October 2, 2023 Breaking News, Latest News, and Videos

S.M.a.r.t. Looks Ahead

It’s that time of the year again, when people and organizations look ahead and make resolutions to try to do better than they did last year. S.M.a.r.t., Santa Monica architects for a Responsible Tomorrow, is no different. We too look for ways to do better next year. Naturally our annual resolutions, like many people’s, tend to be somewhat repetitive year to year because of the long-term nature of the changes we are proposing and the immense inertia of the systems we confront. For example seven years ago we wrote several articles advocating the adaptive reuse of commercial buildings for residential uses and now the City is finally considering implementing this obvious solution as it updates our zoning code.  

Godzilla Is Coming to Town

However, this year is different for three reasons. First the City faces challenges as it settles the multiple  PAL (Police Activities League) legal issues. Regardless on how these legal issues play out, the City will invariably have fewer fiscal resources available. Second, this is the year that Sacramento actually starts coercing the City to permit a 20% population increase over the next eight years with a  new Housing Element. This catastrophe will result in dozens of over sized (some up to 15 story) projects crushing, Godzilla like, our seaside City. Finally there are looming unknown externalities (processes outside our direct influence). The two biggest potential externalities to watch  are the severity of the projected recession and the severity of the long tail of the Covid crisis. They may be mild or grind on relentlessly but both have the potential to severely  harm the residents of our tourist dependent City.  

So while our goals and intentions for a better City have not changed at all, our collective ability to make progress will be diminished in 2023 because of the three reasons mentioned above. In addition all the changes we are proposing take some form of initial investment whether of funds, of political will or of public awareness all during a time of decreased financing and political elasticity.
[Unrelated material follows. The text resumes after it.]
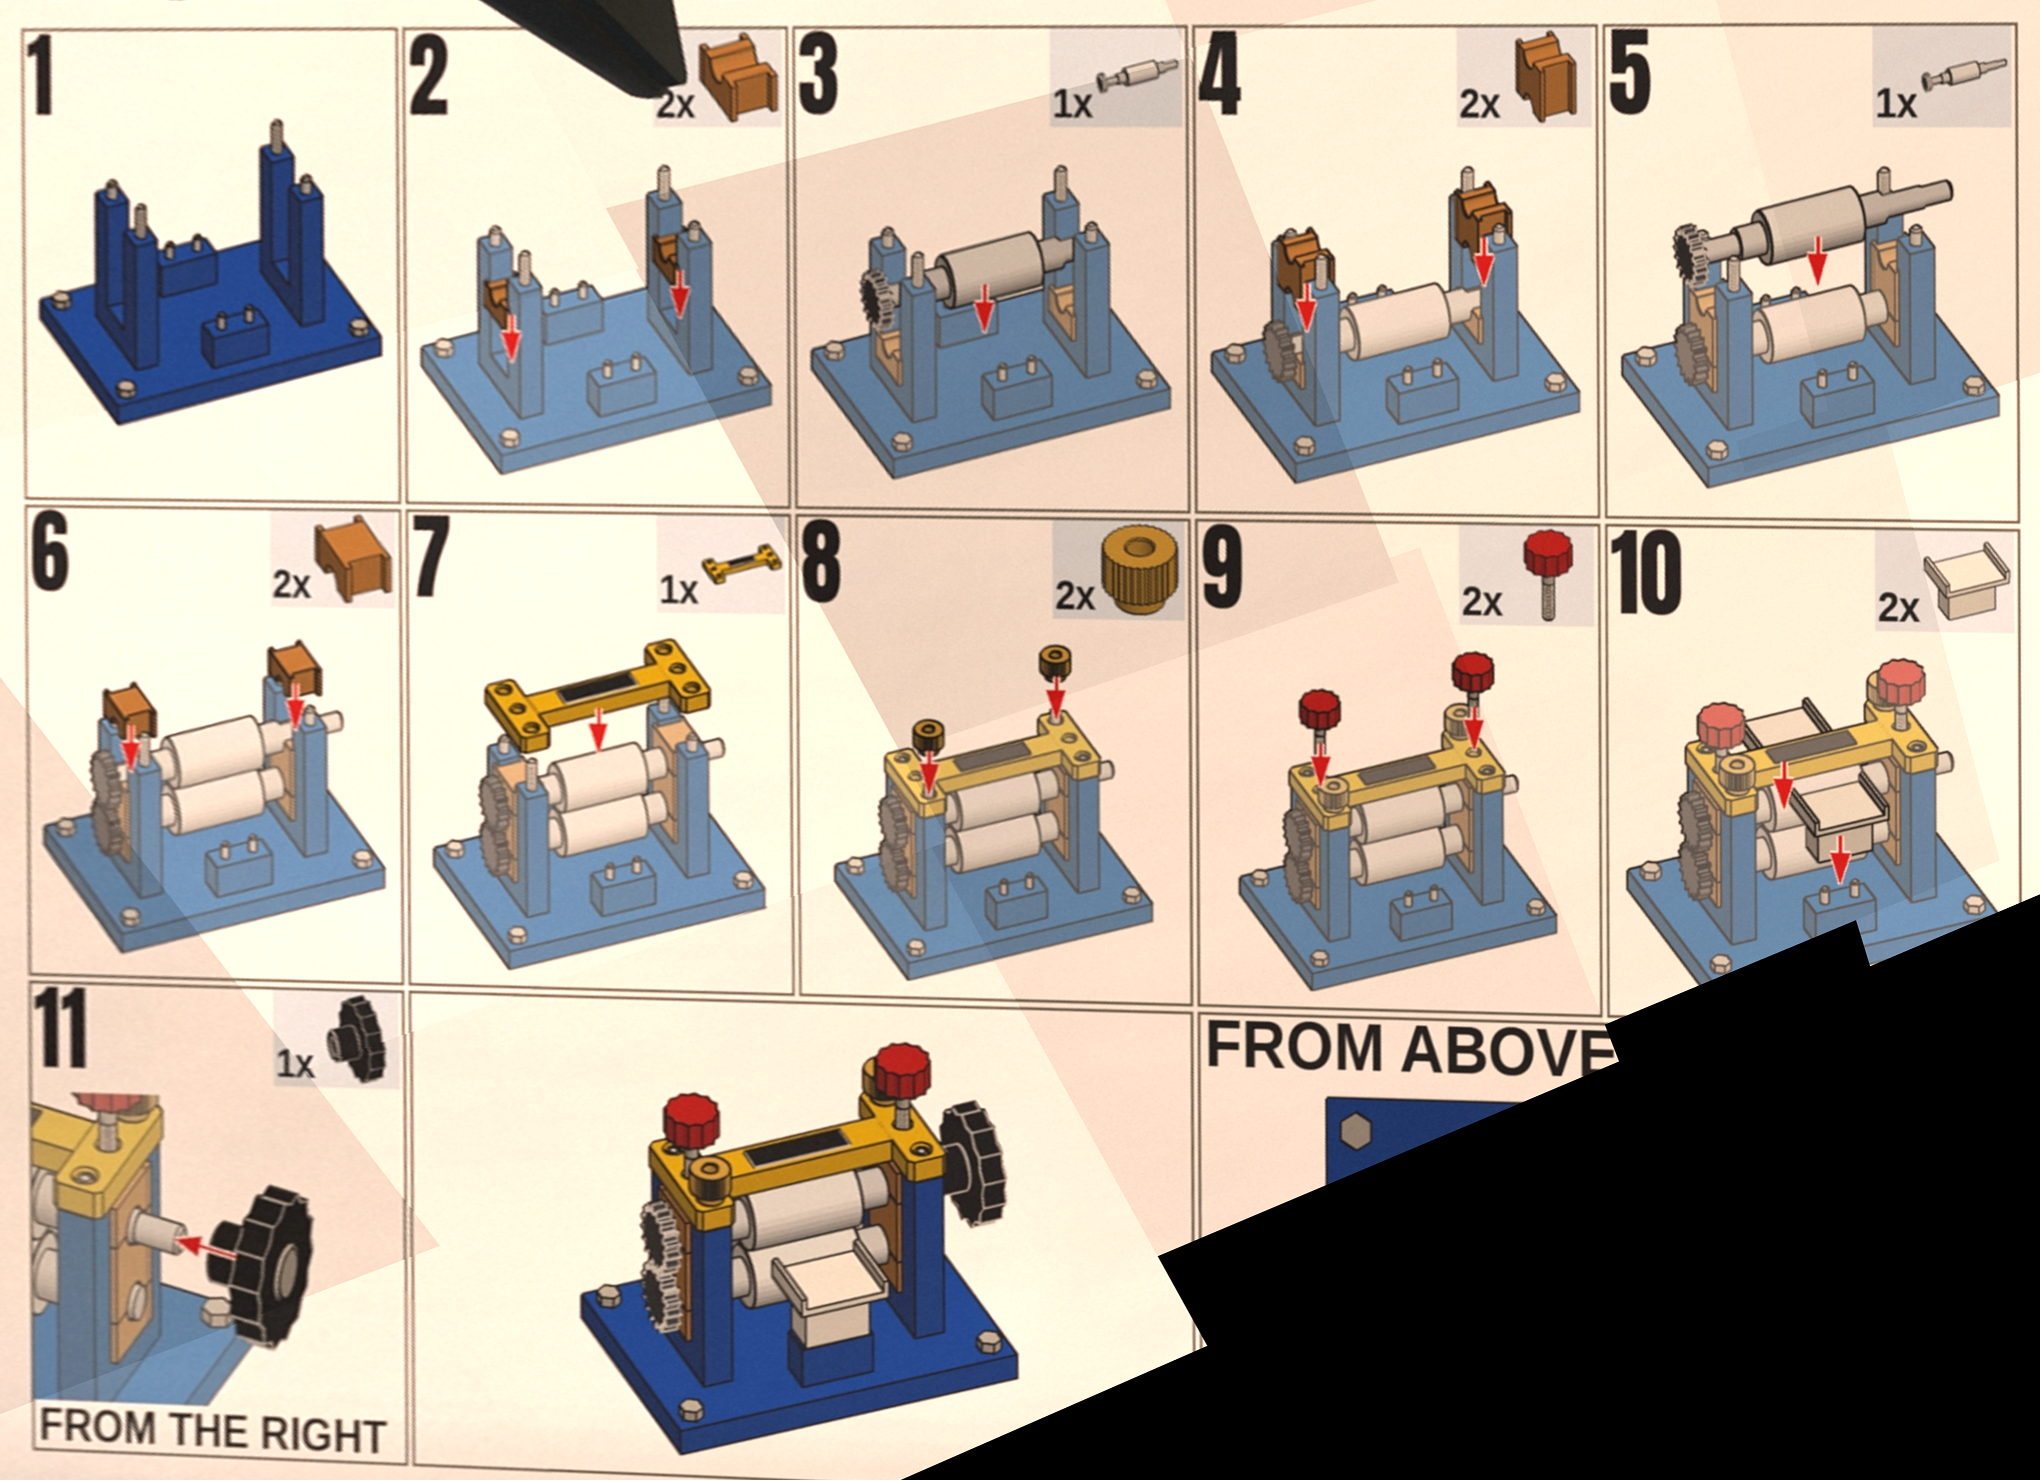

Planning for Our Grand Children

One thing our City needs is a long-range master plan. A master plan is not a zoning code although it will have zoning elements in it. It is a comprehensive interactive document that addresses the big questions of our City’s long term health and success. For example how will the City, which thrives on beach visitors and tourists, survive when sea level rise has eliminated our beaches? What is the regional role of the City of Santa Monica and how is that role changing? How soon before our local aquifers are tapped out, by the excessive growth demanded by Sacramento? Should we consider alternate water sources such as desalinization with its many downsides? What is the optimal size of our population given our realistic water, power, and food resources? What happens when the significant metrics such as  income inequality, housing ownership, crime, number of children, lifespan, household formation, homelessness,  etc. deviate substantially from the current status or when they don’t? What is the on going financial basis of our municipal and school governments? How does our City’s mobility mix (pedestrians, scooters, bikes, cars, busses, light rail etc.) alter in response to urban changes? This list is just a suggestion for a master plan, but you can add your own concerns a master plan should address.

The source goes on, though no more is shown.